Política y gestión cultural
Por esas cosas del pudor académico, que en ocasiones se parecen mucho a procedimientos domésticos, como guardar silencio de conveniencia, para evitar que los demás hurguen en nuestras actividades y las pongan en riesgo con sus críticas, quienes hablan de gestión cultural «en serio», como instructores, teóricos, investigadores, académicos, etc, suelen hacerlo con sutileza cuando se hallan en una encrucijada y no pueden eludir el tema de la influencia de la política en el desarrollo de esta actividad.
No estamos haciendo mención a esa relación ideológica entre política y cultura, al muy sagrado estilo de los años sesenta del siglo pasado, cuando era imposible hacer arte si se excluía de él el compromiso social, entonces conocido como político, y cuyo objetivo era estimular a la gente para el cambio, sino de esa nueva alianza, cuyo propósito es la compartición de los espacios de poder logrados a través de la actividad cultural, con el apoyo de las nuevas prácticas que la han convertido en un nuevo elemento de utilidad para obtener ascenso social y jurisdicción sobre los demás.

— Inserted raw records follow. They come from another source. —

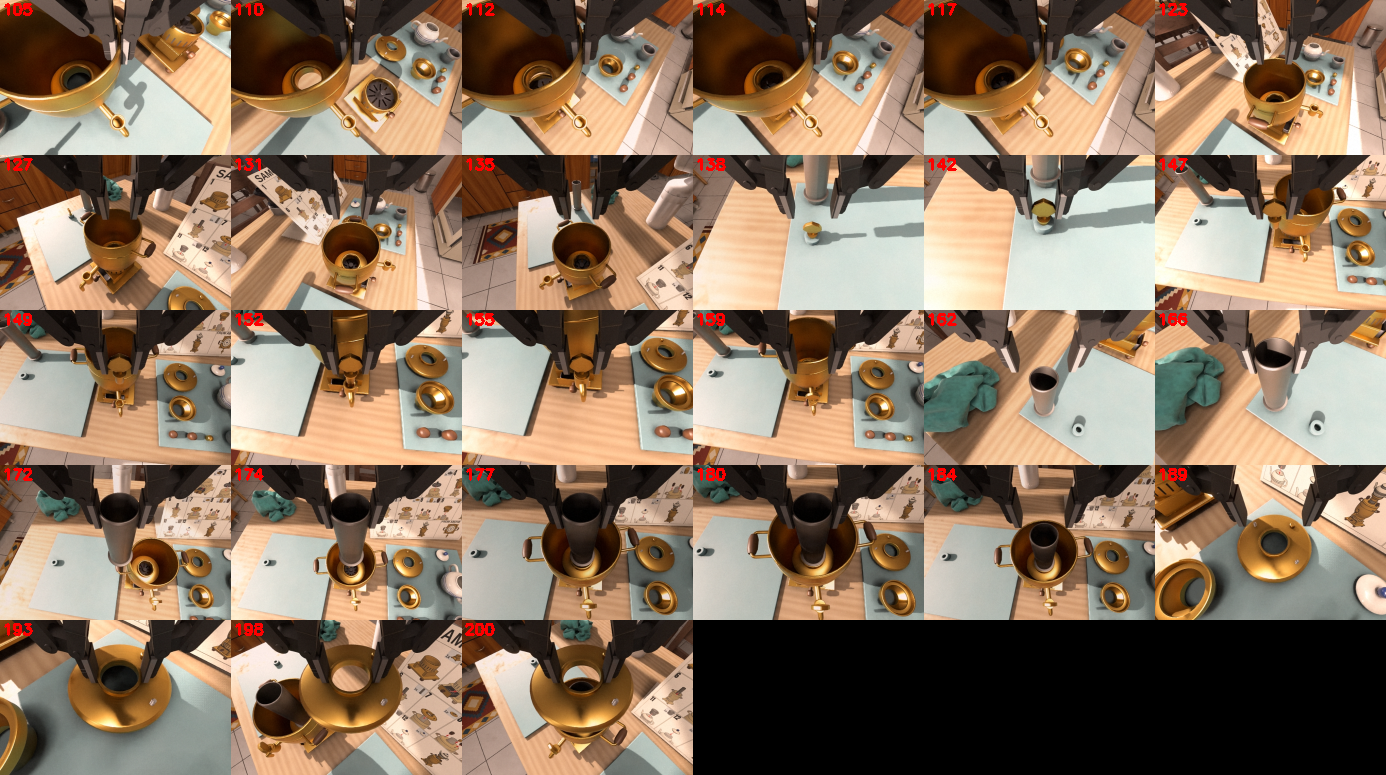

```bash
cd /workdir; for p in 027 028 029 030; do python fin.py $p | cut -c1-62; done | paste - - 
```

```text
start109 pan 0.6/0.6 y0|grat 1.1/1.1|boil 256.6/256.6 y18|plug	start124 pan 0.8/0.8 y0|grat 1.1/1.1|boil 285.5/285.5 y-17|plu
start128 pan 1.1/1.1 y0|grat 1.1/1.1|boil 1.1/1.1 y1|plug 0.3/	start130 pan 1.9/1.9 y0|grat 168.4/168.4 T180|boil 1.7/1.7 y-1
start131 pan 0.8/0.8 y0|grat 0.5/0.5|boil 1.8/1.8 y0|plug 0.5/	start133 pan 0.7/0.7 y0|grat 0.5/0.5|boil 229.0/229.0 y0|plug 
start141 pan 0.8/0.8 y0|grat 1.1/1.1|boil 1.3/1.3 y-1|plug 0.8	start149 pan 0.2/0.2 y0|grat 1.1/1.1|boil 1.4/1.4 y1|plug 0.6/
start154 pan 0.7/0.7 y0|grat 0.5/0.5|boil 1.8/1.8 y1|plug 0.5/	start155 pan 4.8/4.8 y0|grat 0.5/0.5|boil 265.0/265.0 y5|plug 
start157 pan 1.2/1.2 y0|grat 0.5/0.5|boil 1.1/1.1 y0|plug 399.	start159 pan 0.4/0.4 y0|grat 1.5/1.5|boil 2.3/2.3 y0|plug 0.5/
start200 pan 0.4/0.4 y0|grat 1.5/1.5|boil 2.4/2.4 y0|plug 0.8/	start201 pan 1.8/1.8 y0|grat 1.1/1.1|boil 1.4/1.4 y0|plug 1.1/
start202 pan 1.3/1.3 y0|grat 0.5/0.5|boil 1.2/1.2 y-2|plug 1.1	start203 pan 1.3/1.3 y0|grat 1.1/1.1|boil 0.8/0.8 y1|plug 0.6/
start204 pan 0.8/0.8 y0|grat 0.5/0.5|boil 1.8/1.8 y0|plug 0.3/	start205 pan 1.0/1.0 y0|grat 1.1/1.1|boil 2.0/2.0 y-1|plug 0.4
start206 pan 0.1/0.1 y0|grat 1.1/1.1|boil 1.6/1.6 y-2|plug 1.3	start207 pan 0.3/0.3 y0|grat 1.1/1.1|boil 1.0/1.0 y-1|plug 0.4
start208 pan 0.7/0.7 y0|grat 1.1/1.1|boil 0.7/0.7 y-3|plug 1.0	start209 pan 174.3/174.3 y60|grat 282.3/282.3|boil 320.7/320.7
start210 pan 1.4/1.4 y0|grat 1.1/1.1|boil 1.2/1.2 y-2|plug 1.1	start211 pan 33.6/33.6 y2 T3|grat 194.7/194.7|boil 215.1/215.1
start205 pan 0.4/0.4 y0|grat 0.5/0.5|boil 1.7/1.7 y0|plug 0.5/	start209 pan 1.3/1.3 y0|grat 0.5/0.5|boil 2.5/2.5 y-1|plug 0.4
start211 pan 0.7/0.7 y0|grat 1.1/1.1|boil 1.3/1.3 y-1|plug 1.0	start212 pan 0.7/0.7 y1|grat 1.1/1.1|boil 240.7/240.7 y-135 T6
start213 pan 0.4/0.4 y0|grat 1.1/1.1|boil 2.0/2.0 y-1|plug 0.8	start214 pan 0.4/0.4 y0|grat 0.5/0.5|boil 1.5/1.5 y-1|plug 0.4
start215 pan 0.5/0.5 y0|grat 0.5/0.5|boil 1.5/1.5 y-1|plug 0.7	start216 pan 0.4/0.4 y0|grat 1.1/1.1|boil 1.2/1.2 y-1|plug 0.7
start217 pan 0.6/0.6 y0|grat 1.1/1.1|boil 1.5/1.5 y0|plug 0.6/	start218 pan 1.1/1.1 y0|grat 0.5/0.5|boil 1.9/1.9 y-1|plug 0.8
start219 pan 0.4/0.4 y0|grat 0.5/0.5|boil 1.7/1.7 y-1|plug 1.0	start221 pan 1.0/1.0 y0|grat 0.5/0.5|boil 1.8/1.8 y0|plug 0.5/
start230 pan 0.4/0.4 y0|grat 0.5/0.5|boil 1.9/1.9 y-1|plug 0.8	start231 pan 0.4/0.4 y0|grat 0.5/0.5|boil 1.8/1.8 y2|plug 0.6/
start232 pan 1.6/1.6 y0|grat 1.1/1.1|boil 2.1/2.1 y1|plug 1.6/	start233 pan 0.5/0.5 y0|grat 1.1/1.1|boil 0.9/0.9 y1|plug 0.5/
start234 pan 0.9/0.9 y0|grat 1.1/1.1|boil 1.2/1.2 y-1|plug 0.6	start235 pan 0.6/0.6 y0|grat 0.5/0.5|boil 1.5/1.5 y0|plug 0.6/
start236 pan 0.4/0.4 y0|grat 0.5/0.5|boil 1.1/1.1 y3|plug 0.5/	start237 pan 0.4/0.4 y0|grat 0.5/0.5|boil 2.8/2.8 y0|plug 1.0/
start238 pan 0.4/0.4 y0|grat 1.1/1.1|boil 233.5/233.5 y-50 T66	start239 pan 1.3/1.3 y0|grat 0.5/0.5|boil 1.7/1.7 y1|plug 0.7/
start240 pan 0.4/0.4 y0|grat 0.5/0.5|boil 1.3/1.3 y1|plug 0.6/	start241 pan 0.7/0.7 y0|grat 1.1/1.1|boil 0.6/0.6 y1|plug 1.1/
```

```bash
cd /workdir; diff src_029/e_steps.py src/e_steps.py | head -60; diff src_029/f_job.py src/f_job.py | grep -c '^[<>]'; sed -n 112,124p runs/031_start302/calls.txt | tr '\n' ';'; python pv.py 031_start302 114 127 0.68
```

Con todas las nociones que se mueven alrededor del tema rector denominado globalización, y de sub temas relacionados con el mercado, como la denominada industria cultural, el fundamento de quien tradicionalmente ha llevado a cabo procesos culturales, y que ahora es llamado gestor cultural, está cambiando, como una estrategia para permanecer en la escena social, y porfiar con las circunstancia para continuar desarrollando una actividad, cuyos cambios estructurales no puede controlar, y ponen su oficio de promotor cultural en serio riesgo, pues aunque los vinculados a la actividad artística y cultural siempre han recibido impulsos de sectores políticos, la situación actual de dependencia absoluta hacia éstos está haciendo que el gestor cultural quede expuesto a las exigencias del político, y que el diseño de su proyecto no sea resultado de un proceso de búsqueda y de diagnóstico destinado a cumplir un objetivo social, sino el que, quien tiende el puente para conseguir los aportes, es decir, el político, necesita para mantener fresca su imagen.
Como ya lo hemos dicho en otras oportunidades, la actividad cultural tiene, en la actualidad, una mayor presencia social, no porque se estén desarrollado modelos audaces para ampliar su cobertura y hacer que cada día haya más gente formada en disciplinas artísticas, sino porque ya es parte de un mecanismo de poder, debido a que el estado le ha dado carta de naturaleza haciéndola partícipe de su estructura, con lo cual esta se ve obligada, como cualquier otra actividad de estado, a emplear una buena parte de sus energías y recursos en la elaboración de un discurso de sustentación, que poco o nada tiene de objetivo social, y sí bastante de su compromiso con una cualquiera de las facciones de la política partidista, bajo cuya incondicionalidad queda al momento de hacer las designaciones burocráticas y la distribución de presupuesto.
La actividad cultural no es ya el oficio voluntario que otrora emprendían quienes creían en ella como un ejercicio para apoyar la integración social del individuo, sino la de quienes están seguros de que es parte de la estructura económica de la sociedad y por tal razón se acoplan, sin discutir, a las nuevas condiciones exigidas, como ponerla al servicio de las causas partidarias y de la lucha por conquistar poder, porque de la cantidad de acumulación de poder que alcance a lograr un gestor cultural, dependerá en grado sumo su capacidad de gestión.